That judgement was hard won. Back in 1981, Carew, newly returned from a spell training Sri Lankan special forces, was approached by British intelligence. His mission: to gather information on the fighting potential of the guerrillas, offer some training and bring out examples of captured Soviet weaponry. Political sensitivities meant Americans were unacceptable for the job.

As an ex-member of the SAS, Carew could claim some impressive credentials. The regiment’s total strength is no more a few hundred men, but it can boast a disproportionate role in almost every British postwar conflict from the Falklands to the Persian Gulf War. Typically, its soldiers are used to operating in small parties behind enemy lines. In the gulf, teams were dropped far inside Iraq to knock out enemy missile batteries.

Carew himself had seen covert service in Northern Ireland and fought in Oman, where the regiment was committed to helping in the fight against a full-scale Communist insurgency. But conditions in Afghanistan had a brutality of their own. When he quit the country for the last time almost two years later, he was suffering from hepatitis and a clutch of other complaints that took three months of hospital treatment to cure.

The terrain and the weather demanded extreme endurance. His account of his time with the mujahedin, “Jihad, the Secret War in Afghanistan,” published last year, tells of hiking for days across 15,000-foot mountains, sometimes through waist-deep snow. Meals consisted of no more than rough nan bread and tea. To drink unboiled water was to risk infection. Flexibility was essential. Carew attributes his own success partly to his own background. Growing up on a farm in England, he learnt to make-and change-plans according to the weather rather than the clock.

Always, they faced the threat of attack from an enemy that was vastly better equipped. In the early stages of the war, the mujahedin often depended on ancient bolt-action rifles to combat forces with support from helicopter gunships and tanks. The hit-run-and-hide tactics that served the Afghan tribesmen so well against earlier enemies were no longer so appropriate when any movement could be spotted from the air. What’s more, the Russians, too, were deploying their own special forces, the Spetsnaz.

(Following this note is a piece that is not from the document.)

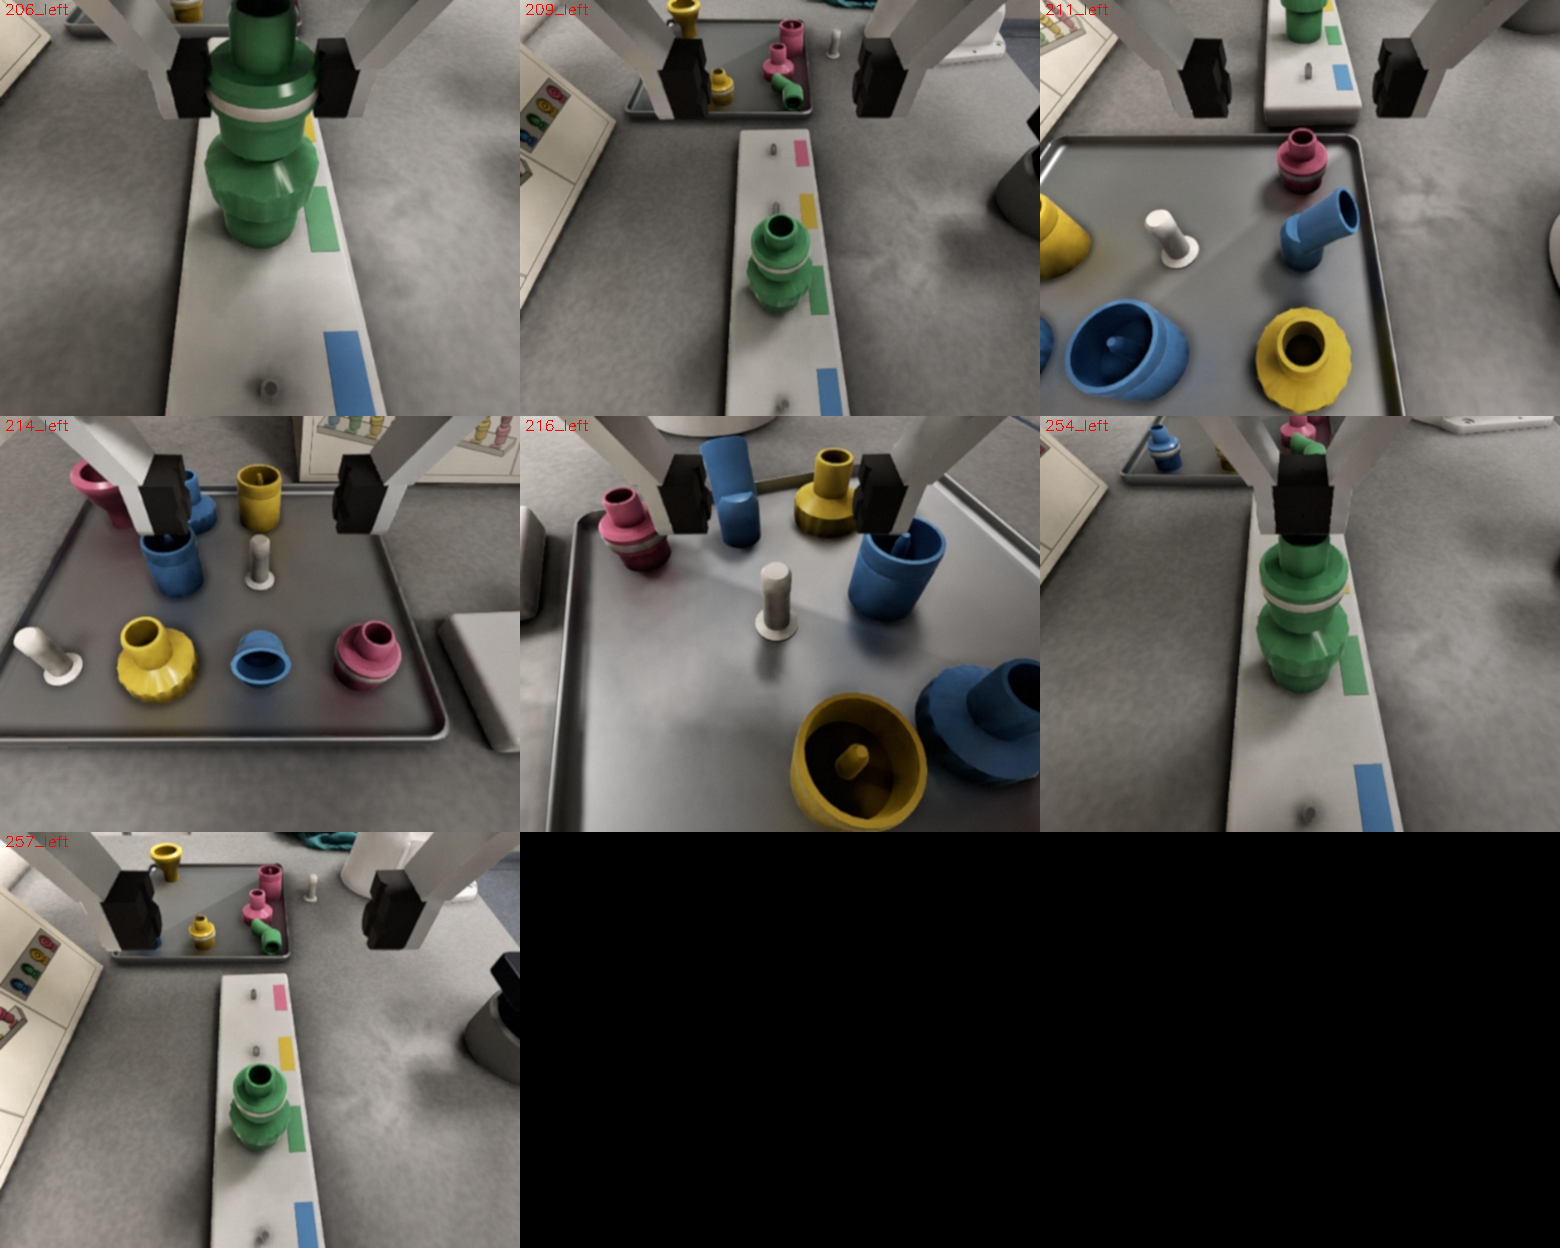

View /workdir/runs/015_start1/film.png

Possibly alone among Western soldiers of the cold war, Carew shot dead a Russian soldier during a firefight in an Afghan village.

As soldiers, the mujahedin had some serious limitations. Tactics were primitive. Discipline and training were rudimentary-although some of their failings were later tackled at British and American-run training camps-and they had little idea of how to maintain their weapons. Alcohol may have been strictly forbidden, but they occasionally smoked opium. According to the demands of their religion, they also stopped regularly to pray. (Carew argues that the Russians made a serious mistake by failing to take account of the religious practices of the conscripted Afghan troops on their own side).

Yet the nature of the country produces a supertough breed of warriors adept at using the terrain to their own advantage, says Carew. “They know the land like a Welsh sheep farmer knows his hillsides.” If crude, their tactics were adapted to their strengths. “They will only attack when they want to. Otherwise you just won’t seem them. They will hide like foxes.” Supplies are buried in dumps across the country, known only to the guerrillas.

A religion that promised paradise to soldiers killed fighting those they saw as infidels provided an extra boost to their courage, according to Carew, that was frequently reckless. And their basic military skills had been honed by the long tradition of intertribal feuding and a ruthless culture of vendetta. Says Carew: “They are very hard and ferocious fighters, although they can also be your best friends.”

That ferocity can show itself as barbarism, especially in the treatment of prisoners. Carew has told of how mujahedin slashed open the stomachs of captured Russians and left them to die in the baking heat. Indeed, the brutality is one reason why Carew is convinced that Afghanistan will be no place for conventional troops. “It will have to be special forces. They have to be used to a Third World way of thinking.”

Besides, the technology of modern warfare may be ill-suited to Afghanistan. Armored vehicles may be bogged down; misty valleys add one more hazard to helicopter flying. Perhaps, says Carew, the answer is to stay out of the country as much as possible and arm the Taliban’s own enemies, the Northern Alliance. On their own territory, it may take Afghans to defeat Afghans.